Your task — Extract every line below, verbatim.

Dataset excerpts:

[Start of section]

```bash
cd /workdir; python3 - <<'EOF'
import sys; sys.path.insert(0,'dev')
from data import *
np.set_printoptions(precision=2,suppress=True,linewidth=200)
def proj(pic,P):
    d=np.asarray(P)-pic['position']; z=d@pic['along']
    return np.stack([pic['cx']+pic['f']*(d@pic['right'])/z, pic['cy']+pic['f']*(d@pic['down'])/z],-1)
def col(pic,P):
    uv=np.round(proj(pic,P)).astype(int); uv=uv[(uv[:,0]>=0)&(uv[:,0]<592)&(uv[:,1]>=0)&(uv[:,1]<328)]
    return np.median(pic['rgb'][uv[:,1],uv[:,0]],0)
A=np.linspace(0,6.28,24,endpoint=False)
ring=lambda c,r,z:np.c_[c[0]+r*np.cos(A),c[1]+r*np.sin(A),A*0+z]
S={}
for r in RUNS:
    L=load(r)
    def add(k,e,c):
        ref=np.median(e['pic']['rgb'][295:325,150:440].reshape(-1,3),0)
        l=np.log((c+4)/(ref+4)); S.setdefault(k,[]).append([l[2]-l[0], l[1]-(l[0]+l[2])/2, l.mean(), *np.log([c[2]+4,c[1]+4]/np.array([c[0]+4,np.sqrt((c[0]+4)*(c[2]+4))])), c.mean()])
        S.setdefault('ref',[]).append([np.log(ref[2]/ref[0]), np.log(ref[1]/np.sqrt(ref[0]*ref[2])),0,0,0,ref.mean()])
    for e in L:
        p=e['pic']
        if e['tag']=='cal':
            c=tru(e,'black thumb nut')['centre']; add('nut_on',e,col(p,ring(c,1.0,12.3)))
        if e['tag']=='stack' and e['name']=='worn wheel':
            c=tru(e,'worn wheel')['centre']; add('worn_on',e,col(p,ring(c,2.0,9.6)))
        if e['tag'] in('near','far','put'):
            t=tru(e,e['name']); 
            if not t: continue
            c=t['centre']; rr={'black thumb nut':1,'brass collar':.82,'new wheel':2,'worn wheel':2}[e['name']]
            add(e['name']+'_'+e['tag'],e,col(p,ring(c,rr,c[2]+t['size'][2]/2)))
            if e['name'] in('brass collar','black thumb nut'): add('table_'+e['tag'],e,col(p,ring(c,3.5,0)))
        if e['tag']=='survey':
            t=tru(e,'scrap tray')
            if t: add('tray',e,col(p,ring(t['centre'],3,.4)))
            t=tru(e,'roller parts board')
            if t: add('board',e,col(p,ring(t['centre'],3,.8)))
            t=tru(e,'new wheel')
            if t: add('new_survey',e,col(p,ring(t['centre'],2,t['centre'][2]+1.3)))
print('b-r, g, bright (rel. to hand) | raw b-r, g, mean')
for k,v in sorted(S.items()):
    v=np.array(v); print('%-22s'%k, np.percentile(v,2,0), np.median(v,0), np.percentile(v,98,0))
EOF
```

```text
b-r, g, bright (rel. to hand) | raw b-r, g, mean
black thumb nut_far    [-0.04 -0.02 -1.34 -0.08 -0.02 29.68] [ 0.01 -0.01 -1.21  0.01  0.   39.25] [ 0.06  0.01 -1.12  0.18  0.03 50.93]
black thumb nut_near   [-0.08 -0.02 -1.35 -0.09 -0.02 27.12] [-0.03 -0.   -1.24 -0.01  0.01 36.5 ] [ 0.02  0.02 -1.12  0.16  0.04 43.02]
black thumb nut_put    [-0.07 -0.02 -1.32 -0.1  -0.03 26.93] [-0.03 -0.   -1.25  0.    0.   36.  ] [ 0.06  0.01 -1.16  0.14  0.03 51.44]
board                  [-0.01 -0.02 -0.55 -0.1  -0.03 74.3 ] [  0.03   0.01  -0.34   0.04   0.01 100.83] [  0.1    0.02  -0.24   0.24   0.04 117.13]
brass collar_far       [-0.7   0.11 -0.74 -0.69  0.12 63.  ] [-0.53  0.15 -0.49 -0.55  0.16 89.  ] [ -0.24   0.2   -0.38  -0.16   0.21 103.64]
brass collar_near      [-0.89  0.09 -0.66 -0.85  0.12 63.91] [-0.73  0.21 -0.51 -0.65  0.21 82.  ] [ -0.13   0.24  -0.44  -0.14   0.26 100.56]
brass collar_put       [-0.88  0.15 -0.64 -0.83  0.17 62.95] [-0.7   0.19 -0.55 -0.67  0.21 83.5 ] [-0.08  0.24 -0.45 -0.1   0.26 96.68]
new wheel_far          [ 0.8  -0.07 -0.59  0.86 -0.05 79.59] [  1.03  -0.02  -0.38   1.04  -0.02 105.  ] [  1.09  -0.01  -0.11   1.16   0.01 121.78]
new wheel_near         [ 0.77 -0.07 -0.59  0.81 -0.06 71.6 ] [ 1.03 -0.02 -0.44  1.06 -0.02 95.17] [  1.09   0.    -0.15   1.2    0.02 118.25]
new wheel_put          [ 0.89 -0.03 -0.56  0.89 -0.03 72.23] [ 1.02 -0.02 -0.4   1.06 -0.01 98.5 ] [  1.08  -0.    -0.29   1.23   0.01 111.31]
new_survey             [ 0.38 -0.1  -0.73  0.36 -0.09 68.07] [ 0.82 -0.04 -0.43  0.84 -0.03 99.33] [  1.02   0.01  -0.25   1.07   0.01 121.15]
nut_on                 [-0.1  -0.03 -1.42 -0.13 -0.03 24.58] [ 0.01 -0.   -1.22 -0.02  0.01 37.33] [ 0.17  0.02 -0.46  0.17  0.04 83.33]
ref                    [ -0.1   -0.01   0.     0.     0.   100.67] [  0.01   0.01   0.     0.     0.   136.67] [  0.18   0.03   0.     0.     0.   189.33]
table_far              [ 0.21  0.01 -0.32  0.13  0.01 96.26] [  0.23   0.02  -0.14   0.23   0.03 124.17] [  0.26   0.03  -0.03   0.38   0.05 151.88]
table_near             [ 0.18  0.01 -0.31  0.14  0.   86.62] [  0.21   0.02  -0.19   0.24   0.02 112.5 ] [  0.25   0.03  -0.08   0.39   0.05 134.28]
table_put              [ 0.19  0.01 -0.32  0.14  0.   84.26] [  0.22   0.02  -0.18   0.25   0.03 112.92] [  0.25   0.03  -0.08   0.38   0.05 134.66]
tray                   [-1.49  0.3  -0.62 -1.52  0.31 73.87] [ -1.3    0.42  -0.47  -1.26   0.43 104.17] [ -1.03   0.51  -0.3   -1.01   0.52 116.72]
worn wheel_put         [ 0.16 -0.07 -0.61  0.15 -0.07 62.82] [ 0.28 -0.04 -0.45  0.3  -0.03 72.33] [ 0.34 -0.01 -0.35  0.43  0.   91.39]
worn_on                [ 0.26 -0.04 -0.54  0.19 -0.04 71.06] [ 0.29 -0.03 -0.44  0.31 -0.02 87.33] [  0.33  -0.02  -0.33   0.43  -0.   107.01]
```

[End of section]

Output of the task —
```bash
cd /workdir; python3 - <<'EOF'
import sys; sys.path.insert(0,'dev')
from data import *
np.set_printoptions(precision=2,suppress=True,linewidth=200)
def proj(pic,P):
    d=np.asarray(P)-pic['position']; z=d@pic['along']
    return np.stack([pic['cx']+pic['f']*(d@pic['right'])/z, pic['cy']+pic['f']*(d@pic['down'])/z],-1)
def col(pic,P):
    uv=np.round(proj(pic,P)).astype(int); uv=uv[(uv[:,0]>=0)&(uv[:,0]<592)&(uv[:,1]>=0)&(uv[:,1]<328)]
    return np.median(pic['rgb'][uv[:,1],uv[:,0]],0)
A=np.linspace(0,6.28,24,endpoint=False)
ring=lambda c,r,z:np.c_[c[0]+r*np.cos(A),c[1]+r*np.sin(A),A*0+z]
S={}
for r in RUNS:
    L=load(r)
    def add(k,e,c):
        ref=np.median(e['pic']['rgb'][295:325,150:440].reshape(-1,3),0)
        l=np.log((c+4)/(ref+4)); S.setdefault(k,[]).append([l[2]-l[0], l[1]-(l[0]+l[2])/2, l.mean(), *np.log([c[2]+4,c[1]+4]/np.array([c[0]+4,np.sqrt((c[0]+4)*(c[2]+4))])), c.mean()])
        S.setdefault('ref',[]).append([np.log(ref[2]/ref[0]), np.log(ref[1]/np.sqrt(ref[0]*ref[2])),0,0,0,ref.mean()])
    for e in L:
        p=e['pic']
        if e['tag']=='cal':
            c=tru(e,'black thumb nut')['centre']; add('nut_on',e,col(p,ring(c,1.0,12.3)))
        if e['tag']=='stack' and e['name']=='worn wheel':
            c=tru(e,'worn wheel')['centre']; add('worn_on',e,col(p,ring(c,2.0,9.6)))
        if e['tag'] in('near','far','put'):
            t=tru(e,e['name']); 
            if not t: continue
            c=t['centre']; rr={'black thumb nut':1,'brass collar':.82,'new wheel':2,'worn wheel':2}[e['name']]
            add(e['name']+'_'+e['tag'],e,col(p,ring(c,rr,c[2]+t['size'][2]/2)))
            if e['name'] in('brass collar','black thumb nut'): add('table_'+e['tag'],e,col(p,ring(c,3.5,0)))
        if e['tag']=='survey':
            t=tru(e,'scrap tray')
            if t: add('tray',e,col(p,ring(t['centre'],3,.4)))
            t=tru(e,'roller parts board')
            if t: add('board',e,col(p,ring(t['centre'],3,.8)))
            t=tru(e,'new wheel')
            if t: add('new_survey',e,col(p,ring(t['centre'],2,t['centre'][2]+1.3)))
print('b-r, g, bright (rel. to hand) | raw b-r, g, mean')
for k,v in sorted(S.items()):
    v=np.array(v); print('%-22s'%k, np.percentile(v,2,0), np.median(v,0), np.percentile(v,98,0))
EOF
```

```text
b-r, g, bright (rel. to hand) | raw b-r, g, mean
black thumb nut_far    [-0.04 -0.02 -1.34 -0.08 -0.02 29.68] [ 0.01 -0.01 -1.21  0.01  0.   39.25] [ 0.06  0.01 -1.12  0.18  0.03 50.93]
black thumb nut_near   [-0.08 -0.02 -1.35 -0.09 -0.02 27.12] [-0.03 -0.   -1.24 -0.01  0.01 36.5 ] [ 0.02  0.02 -1.12  0.16  0.04 43.02]
black thumb nut_put    [-0.07 -0.02 -1.32 -0.1  -0.03 26.93] [-0.03 -0.   -1.25  0.    0.   36.  ] [ 0.06  0.01 -1.16  0.14  0.03 51.44]
board                  [-0.01 -0.02 -0.55 -0.1  -0.03 74.3 ] [  0.03   0.01  -0.34   0.04   0.01 100.83] [  0.1    0.02  -0.24   0.24   0.04 117.13]
brass collar_far       [-0.7   0.11 -0.74 -0.69  0.12 63.  ] [-0.53  0.15 -0.49 -0.55  0.16 89.  ] [ -0.24   0.2   -0.38  -0.16   0.21 103.64]
brass collar_near      [-0.89  0.09 -0.66 -0.85  0.12 63.91] [-0.73  0.21 -0.51 -0.65  0.21 82.  ] [ -0.13   0.24  -0.44  -0.14   0.26 100.56]
brass collar_put       [-0.88  0.15 -0.64 -0.83  0.17 62.95] [-0.7   0.19 -0.55 -0.67  0.21 83.5 ] [-0.08  0.24 -0.45 -0.1   0.26 96.68]
new wheel_far          [ 0.8  -0.07 -0.59  0.86 -0.05 79.59] [  1.03  -0.02  -0.38   1.04  -0.02 105.  ] [  1.09  -0.01  -0.11   1.16   0.01 121.78]
new wheel_near         [ 0.77 -0.07 -0.59  0.81 -0.06 71.6 ] [ 1.03 -0.02 -0.44  1.06 -0.02 95.17] [  1.09   0.    -0.15   1.2    0.02 118.25]
new wheel_put          [ 0.89 -0.03 -0.56  0.89 -0.03 72.23] [ 1.02 -0.02 -0.4   1.06 -0.01 98.5 ] [  1.08  -0.    -0.29   1.23   0.01 111.31]
new_survey             [ 0.38 -0.1  -0.73  0.36 -0.09 68.07] [ 0.82 -0.04 -0.43  0.84 -0.03 99.33] [  1.02   0.01  -0.25   1.07   0.01 121.15]
nut_on                 [-0.1  -0.03 -1.42 -0.13 -0.03 24.58] [ 0.01 -0.   -1.22 -0.02  0.01 37.33] [ 0.17  0.02 -0.46  0.17  0.04 83.33]
ref                    [ -0.1   -0.01   0.     0.     0.   100.67] [  0.01   0.01   0.     0.     0.   136.67] [  0.18   0.03   0.     0.     0.   189.33]
table_far              [ 0.21  0.01 -0.32  0.13  0.01 96.26] [  0.23   0.02  -0.14   0.23   0.03 124.17] [  0.26   0.03  -0.03   0.38   0.05 151.88]
table_near             [ 0.18  0.01 -0.31  0.14  0.   86.62] [  0.21   0.02  -0.19   0.24   0.02 112.5 ] [  0.25   0.03  -0.08   0.39   0.05 134.28]
table_put              [ 0.19  0.01 -0.32  0.14  0.   84.26] [  0.22   0.02  -0.18   0.25   0.03 112.92] [  0.25   0.03  -0.08   0.38   0.05 134.66]
tray                   [-1.49  0.3  -0.62 -1.52  0.31 73.87] [ -1.3    0.42  -0.47  -1.26   0.43 104.17] [ -1.03   0.51  -0.3   -1.01   0.52 116.72]
worn wheel_put         [ 0.16 -0.07 -0.61  0.15 -0.07 62.82] [ 0.28 -0.04 -0.45  0.3  -0.03 72.33] [ 0.34 -0.01 -0.35  0.43  0.   91.39]
worn_on                [ 0.26 -0.04 -0.54  0.19 -0.04 71.06] [ 0.29 -0.03 -0.44  0.31 -0.02 87.33] [  0.33  -0.02  -0.33   0.43  -0.   107.01]
```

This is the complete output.